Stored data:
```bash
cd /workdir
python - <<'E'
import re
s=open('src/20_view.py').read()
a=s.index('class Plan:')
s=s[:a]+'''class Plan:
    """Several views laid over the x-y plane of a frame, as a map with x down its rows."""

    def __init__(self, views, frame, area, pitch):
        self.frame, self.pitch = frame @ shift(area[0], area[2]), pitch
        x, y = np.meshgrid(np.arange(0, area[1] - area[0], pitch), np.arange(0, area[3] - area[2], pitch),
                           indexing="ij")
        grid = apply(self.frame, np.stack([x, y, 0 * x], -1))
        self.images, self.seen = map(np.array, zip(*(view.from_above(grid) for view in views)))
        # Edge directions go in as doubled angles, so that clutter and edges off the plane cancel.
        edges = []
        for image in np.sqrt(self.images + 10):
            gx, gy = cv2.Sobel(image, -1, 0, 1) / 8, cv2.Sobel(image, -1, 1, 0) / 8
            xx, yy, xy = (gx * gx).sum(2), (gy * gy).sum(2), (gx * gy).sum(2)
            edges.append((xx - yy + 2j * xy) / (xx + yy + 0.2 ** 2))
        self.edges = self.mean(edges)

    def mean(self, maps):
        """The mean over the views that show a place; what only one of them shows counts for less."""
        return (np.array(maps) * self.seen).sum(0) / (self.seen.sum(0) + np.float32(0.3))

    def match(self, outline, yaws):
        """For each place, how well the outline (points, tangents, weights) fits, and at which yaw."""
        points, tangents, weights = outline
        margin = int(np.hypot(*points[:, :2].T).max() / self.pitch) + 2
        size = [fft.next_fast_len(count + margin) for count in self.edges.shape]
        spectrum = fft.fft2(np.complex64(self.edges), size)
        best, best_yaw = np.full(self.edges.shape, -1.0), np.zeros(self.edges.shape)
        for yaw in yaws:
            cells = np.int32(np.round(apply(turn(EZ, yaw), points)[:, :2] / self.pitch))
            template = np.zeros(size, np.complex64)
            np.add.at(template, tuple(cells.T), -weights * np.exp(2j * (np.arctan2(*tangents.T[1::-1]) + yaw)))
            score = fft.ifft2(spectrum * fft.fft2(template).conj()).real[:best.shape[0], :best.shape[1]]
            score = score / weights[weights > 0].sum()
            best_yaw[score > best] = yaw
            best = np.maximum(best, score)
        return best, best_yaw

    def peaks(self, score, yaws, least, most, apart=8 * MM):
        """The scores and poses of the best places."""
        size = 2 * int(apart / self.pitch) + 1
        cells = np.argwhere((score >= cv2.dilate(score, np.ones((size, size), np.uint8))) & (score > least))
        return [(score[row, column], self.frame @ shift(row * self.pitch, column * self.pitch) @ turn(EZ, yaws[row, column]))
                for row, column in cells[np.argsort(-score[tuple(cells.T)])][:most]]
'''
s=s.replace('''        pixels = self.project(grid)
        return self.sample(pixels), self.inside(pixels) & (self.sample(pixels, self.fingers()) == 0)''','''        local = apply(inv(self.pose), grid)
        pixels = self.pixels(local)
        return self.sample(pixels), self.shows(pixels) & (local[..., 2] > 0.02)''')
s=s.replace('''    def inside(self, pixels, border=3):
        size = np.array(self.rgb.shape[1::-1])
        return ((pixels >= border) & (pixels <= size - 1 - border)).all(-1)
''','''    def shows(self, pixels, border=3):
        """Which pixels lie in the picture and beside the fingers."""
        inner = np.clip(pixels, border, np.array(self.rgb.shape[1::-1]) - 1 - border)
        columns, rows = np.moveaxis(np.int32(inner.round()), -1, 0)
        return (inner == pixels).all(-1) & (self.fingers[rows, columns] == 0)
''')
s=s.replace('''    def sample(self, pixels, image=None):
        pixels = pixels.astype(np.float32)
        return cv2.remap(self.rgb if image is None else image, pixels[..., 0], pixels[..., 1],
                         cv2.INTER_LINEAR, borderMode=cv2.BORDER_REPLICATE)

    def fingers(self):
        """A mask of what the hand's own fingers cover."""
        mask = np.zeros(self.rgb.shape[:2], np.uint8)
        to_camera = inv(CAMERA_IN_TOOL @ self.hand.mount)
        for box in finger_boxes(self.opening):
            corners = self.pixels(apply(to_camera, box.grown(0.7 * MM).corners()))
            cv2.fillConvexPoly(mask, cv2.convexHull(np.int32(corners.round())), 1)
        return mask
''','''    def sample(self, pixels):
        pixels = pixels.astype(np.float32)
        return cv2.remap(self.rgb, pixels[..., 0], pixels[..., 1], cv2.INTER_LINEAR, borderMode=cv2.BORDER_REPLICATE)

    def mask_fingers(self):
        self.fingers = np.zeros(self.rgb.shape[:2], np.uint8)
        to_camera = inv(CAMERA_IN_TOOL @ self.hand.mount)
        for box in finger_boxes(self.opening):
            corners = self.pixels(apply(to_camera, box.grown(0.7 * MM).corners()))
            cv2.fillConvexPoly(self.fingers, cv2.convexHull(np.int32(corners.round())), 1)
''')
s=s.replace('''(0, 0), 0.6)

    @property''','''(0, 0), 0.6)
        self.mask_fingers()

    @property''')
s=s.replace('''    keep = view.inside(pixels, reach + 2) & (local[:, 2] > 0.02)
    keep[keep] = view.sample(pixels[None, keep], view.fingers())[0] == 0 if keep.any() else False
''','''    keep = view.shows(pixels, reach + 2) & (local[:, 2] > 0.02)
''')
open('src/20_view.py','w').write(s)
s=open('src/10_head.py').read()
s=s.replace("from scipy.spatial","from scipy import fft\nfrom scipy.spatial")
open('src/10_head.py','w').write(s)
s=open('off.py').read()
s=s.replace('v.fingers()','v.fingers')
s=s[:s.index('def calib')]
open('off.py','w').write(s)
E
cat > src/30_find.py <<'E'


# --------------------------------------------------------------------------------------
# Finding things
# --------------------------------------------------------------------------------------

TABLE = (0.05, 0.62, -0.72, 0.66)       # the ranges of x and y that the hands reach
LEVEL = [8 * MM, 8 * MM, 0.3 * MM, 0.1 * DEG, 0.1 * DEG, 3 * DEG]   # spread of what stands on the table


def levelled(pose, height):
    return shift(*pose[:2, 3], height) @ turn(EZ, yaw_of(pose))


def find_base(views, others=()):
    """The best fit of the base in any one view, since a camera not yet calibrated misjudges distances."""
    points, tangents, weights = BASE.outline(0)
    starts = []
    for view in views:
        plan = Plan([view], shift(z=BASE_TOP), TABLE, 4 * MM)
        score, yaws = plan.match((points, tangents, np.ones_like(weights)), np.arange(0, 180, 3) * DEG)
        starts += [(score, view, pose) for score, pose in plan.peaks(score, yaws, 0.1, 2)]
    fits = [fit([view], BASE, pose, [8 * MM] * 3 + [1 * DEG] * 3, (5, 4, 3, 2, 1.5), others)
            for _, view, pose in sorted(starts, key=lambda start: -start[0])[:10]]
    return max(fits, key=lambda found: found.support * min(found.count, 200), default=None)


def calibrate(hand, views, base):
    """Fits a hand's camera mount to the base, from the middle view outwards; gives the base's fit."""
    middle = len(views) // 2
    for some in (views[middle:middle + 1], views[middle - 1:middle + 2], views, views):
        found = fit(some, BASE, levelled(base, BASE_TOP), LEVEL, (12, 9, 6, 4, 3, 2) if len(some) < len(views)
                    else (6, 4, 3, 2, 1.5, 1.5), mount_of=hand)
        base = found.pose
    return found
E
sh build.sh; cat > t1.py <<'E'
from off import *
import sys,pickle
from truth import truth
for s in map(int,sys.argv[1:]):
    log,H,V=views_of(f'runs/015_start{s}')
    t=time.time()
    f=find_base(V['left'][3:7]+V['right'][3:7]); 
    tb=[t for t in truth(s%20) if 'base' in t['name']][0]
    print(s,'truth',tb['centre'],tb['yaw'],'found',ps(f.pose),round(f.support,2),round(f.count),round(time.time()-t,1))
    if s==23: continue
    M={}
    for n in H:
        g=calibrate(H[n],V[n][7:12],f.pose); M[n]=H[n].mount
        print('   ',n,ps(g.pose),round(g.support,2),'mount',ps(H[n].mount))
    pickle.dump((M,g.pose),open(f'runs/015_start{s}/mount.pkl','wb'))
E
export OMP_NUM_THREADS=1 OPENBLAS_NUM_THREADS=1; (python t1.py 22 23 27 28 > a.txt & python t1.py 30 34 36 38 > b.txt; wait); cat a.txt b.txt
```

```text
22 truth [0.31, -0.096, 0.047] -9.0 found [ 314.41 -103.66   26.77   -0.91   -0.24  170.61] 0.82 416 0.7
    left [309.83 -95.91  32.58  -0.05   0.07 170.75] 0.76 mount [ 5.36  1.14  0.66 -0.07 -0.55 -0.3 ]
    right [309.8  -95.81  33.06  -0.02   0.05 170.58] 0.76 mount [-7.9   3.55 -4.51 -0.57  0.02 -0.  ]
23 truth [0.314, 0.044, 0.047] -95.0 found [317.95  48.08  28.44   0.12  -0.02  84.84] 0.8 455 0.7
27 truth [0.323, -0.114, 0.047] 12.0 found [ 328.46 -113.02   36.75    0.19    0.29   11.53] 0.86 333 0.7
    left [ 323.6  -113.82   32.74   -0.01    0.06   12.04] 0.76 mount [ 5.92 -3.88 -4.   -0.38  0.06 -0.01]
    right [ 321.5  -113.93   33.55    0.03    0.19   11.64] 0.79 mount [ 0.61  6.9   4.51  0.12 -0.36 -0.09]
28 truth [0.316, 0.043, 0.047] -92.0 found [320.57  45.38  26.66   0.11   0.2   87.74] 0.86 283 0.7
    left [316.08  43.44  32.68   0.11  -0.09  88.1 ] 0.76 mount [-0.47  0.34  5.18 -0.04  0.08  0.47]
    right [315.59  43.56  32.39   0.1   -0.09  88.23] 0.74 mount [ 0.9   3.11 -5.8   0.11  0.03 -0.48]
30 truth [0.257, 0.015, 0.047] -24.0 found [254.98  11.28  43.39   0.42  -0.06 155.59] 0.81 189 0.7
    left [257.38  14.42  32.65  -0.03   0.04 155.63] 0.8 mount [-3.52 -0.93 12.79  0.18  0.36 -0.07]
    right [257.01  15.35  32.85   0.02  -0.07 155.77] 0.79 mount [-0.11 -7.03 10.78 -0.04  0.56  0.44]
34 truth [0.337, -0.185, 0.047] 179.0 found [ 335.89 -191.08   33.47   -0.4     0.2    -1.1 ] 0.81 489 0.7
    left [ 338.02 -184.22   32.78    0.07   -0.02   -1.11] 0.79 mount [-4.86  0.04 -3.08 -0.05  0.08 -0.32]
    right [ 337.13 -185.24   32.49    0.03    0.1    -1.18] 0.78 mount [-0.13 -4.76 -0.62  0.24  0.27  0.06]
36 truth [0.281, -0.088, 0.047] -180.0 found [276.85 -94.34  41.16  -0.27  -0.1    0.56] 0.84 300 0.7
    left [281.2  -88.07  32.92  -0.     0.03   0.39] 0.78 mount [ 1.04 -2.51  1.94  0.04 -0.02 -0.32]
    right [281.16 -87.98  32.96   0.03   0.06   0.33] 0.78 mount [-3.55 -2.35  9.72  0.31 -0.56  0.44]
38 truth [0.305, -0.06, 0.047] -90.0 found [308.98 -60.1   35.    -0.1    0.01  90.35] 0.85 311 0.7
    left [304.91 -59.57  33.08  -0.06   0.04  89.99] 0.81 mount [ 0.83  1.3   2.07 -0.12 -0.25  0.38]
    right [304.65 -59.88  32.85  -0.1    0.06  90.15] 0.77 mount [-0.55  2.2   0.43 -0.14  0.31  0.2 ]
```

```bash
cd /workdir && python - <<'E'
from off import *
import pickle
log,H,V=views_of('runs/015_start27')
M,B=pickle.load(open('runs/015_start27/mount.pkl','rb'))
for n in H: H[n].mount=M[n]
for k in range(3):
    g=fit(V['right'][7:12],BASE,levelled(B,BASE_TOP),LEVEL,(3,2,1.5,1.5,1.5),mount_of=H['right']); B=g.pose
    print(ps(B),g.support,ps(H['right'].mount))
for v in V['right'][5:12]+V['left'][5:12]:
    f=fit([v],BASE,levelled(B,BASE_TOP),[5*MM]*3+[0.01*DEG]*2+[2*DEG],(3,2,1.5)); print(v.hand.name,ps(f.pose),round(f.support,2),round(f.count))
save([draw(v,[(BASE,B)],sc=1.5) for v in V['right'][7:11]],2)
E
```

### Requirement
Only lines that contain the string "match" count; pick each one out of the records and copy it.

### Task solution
    def match(self, outline, yaws):
        score, yaws = plan.match((points, tangents, np.ones_like(weights)), np.arange(0, 180, 3) * DEG)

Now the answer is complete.